化政文化の基本情報
政治史的理解:大御所時代
中心人物:11代将軍徳川家斉
外交史的理解:列強の接近・洋学の発達
仏教史的理解:民衆生活との結びつき→縁日や開帳
化政文化とは「文化・文政期」の意で、宝暦・天明期の文化が寛政の改革で弾圧されたあと、徳川家斉の治世のもとで息を吹き返した時期の文化です。
宝暦・天明期と同様、江戸を中心とした文化ではありますが、その担い手が異なります。
▼宝暦・天明期の記事はコチラ
宝暦・天明期では商業資本の発達を背景に、裕福な百姓や町人などが担い手でした。
これが化政文化になると、江戸、そして大坂・京都を含む三都のさらなる繁栄から民衆をも担い手として取り込んだ大衆文化が成立することとなります。

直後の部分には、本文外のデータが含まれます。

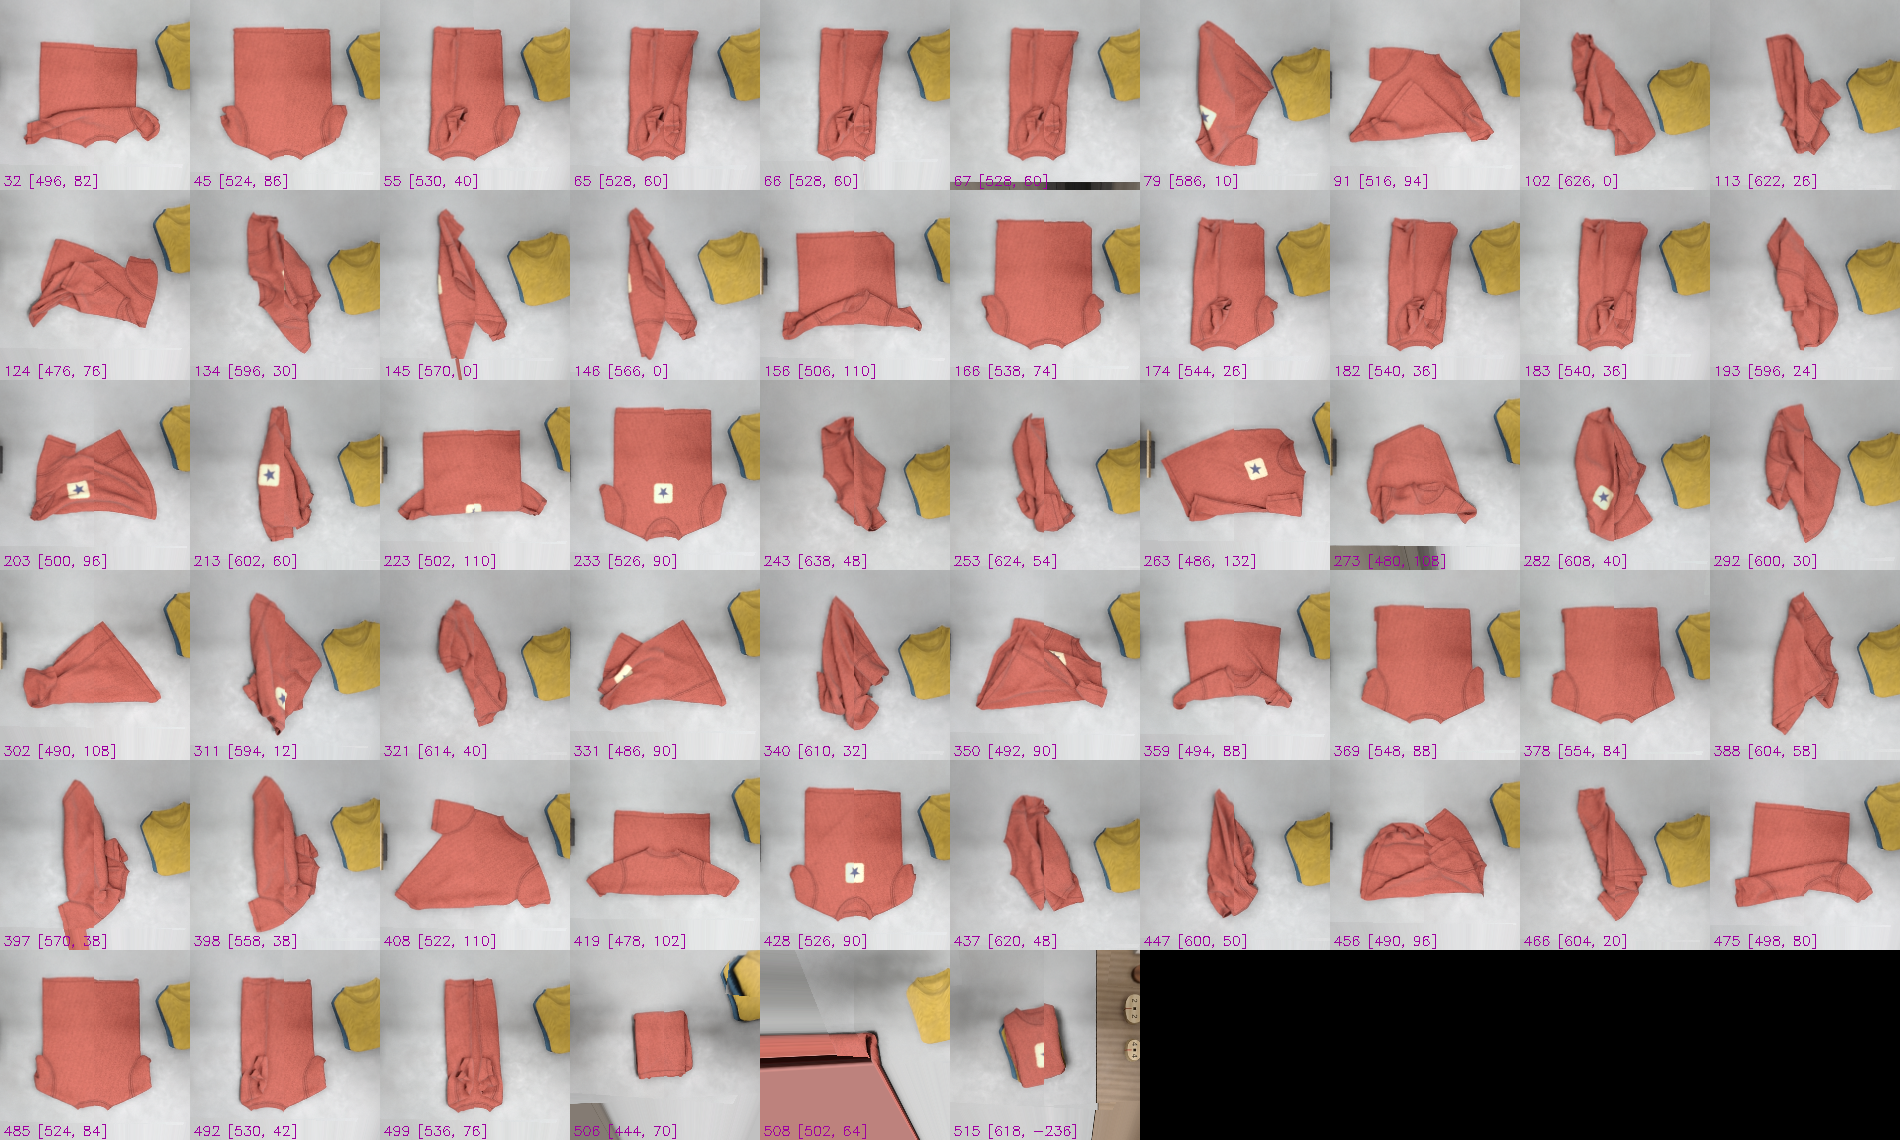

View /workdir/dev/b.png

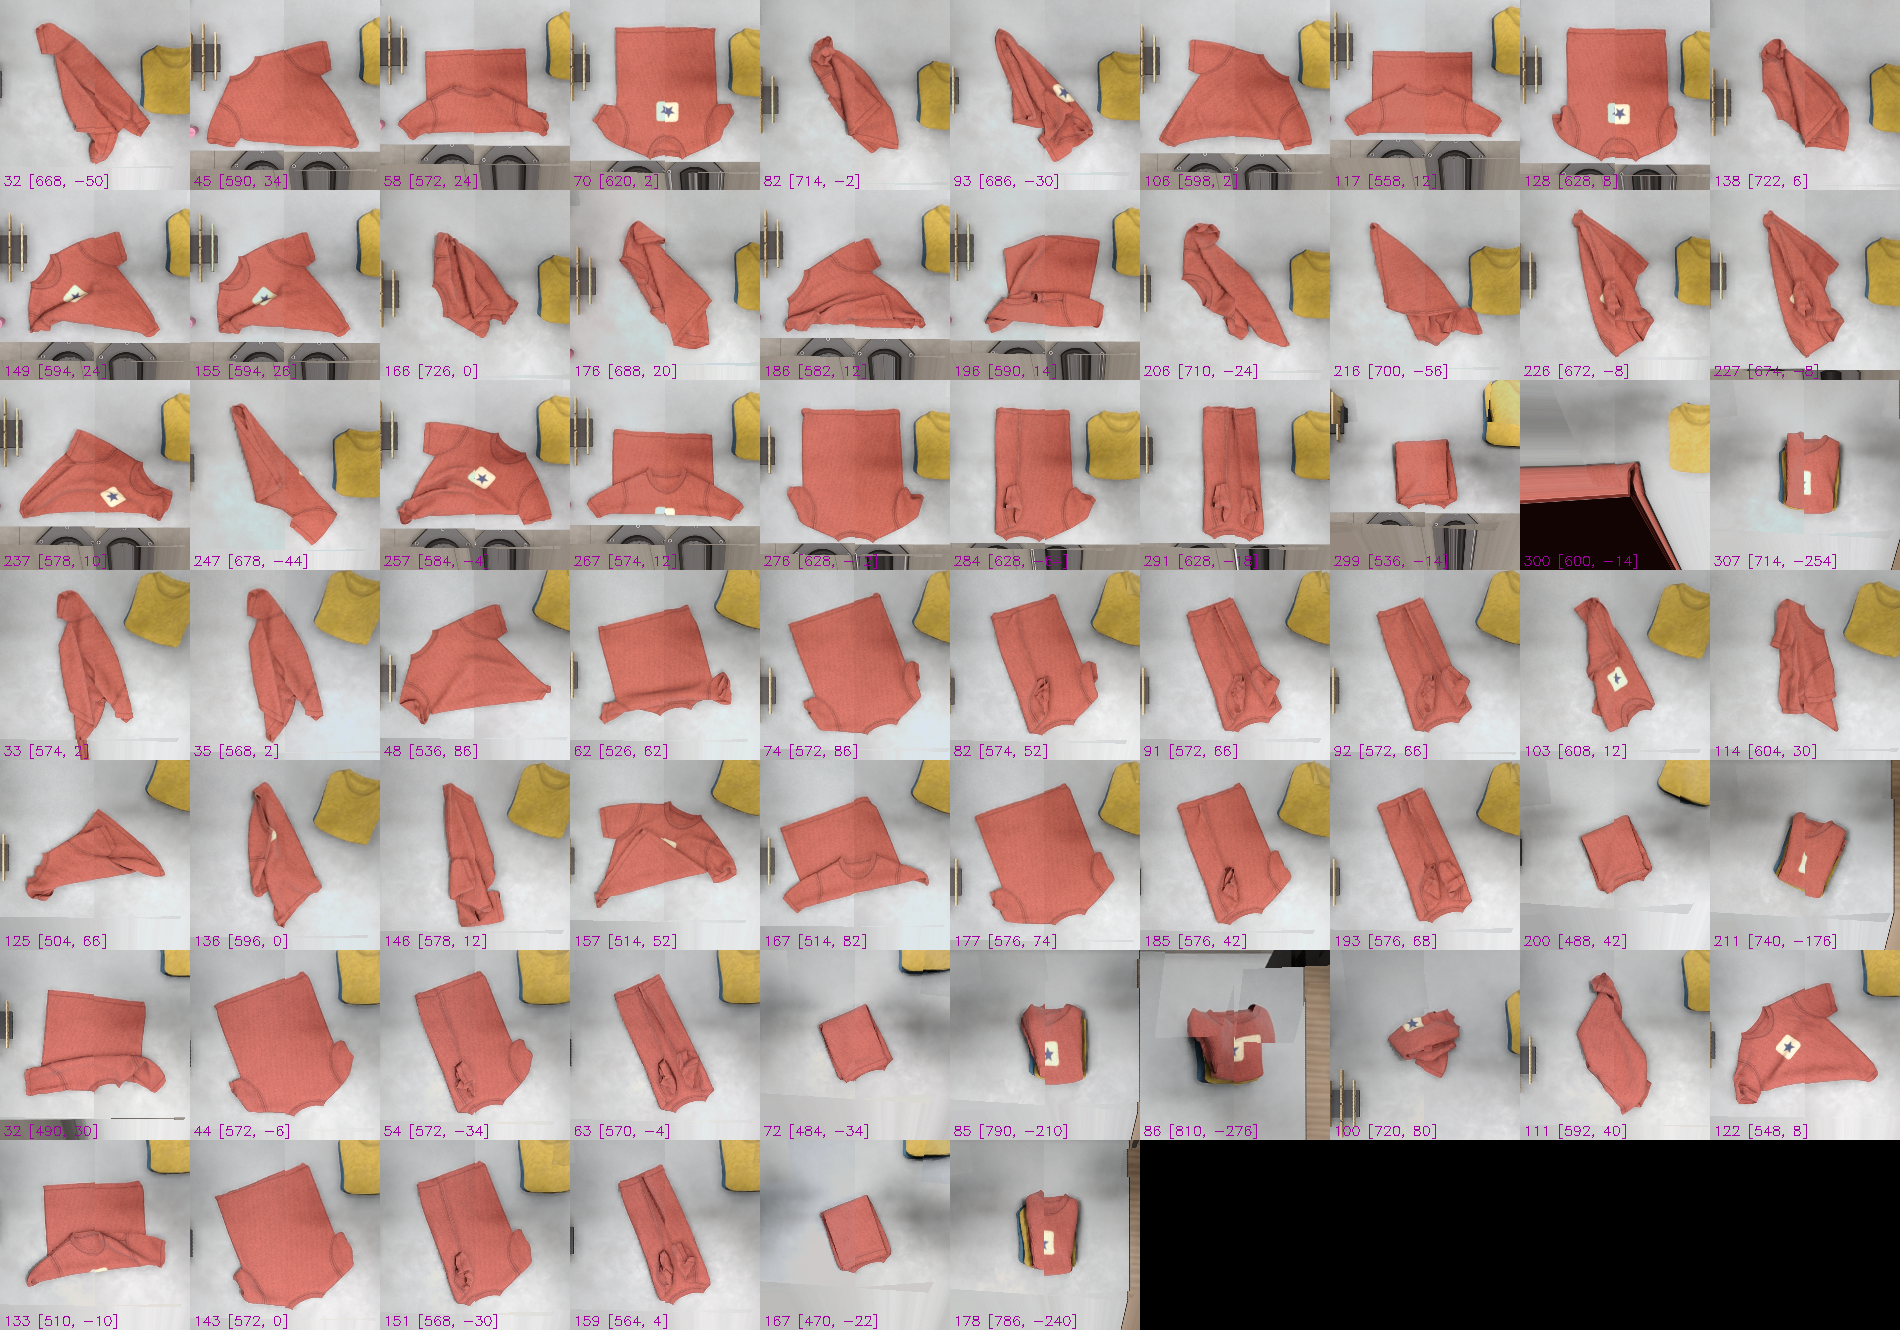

この担い手の変化に注目すれば、宝暦・天明期と化政文化でそれぞれどのような作品が「流行る」かが理解でき、「流れ」をつかみやすくなります。
化政文化の美術
さて、今日も美術から見ていきましょう。
錦絵では以下の作品が知られています。
・葛飾北斎:『凱風快晴(赤富士)』『神奈川沖浪裏』など『富嶽三十六景』
・歌川(安藤)広重:『東海道五十三次』『江戸名所百景』
化政期は民衆の旅が一般化したこともあり、このような風景を描いた錦絵が普及しました。
『富嶽三十六景』
葛飾北斎の『富嶽三十六景』は、「三十六景」というくらいですから、全部で36枚……
では実はなくて、全部で46枚あります。
当初は36枚で1シリーズとして出版されていたのですが、売れ行きが好調なため「裏富士」(裏不二)の10枚が追加されたのだとか。
『東海道五十三次』
それと、『東海道五十三次』も53枚、ではありません!
そもそも東海道「五十三次」とは五街道の一つ、東海道(江戸・日本橋―京都・三条大橋)の53宿のこと。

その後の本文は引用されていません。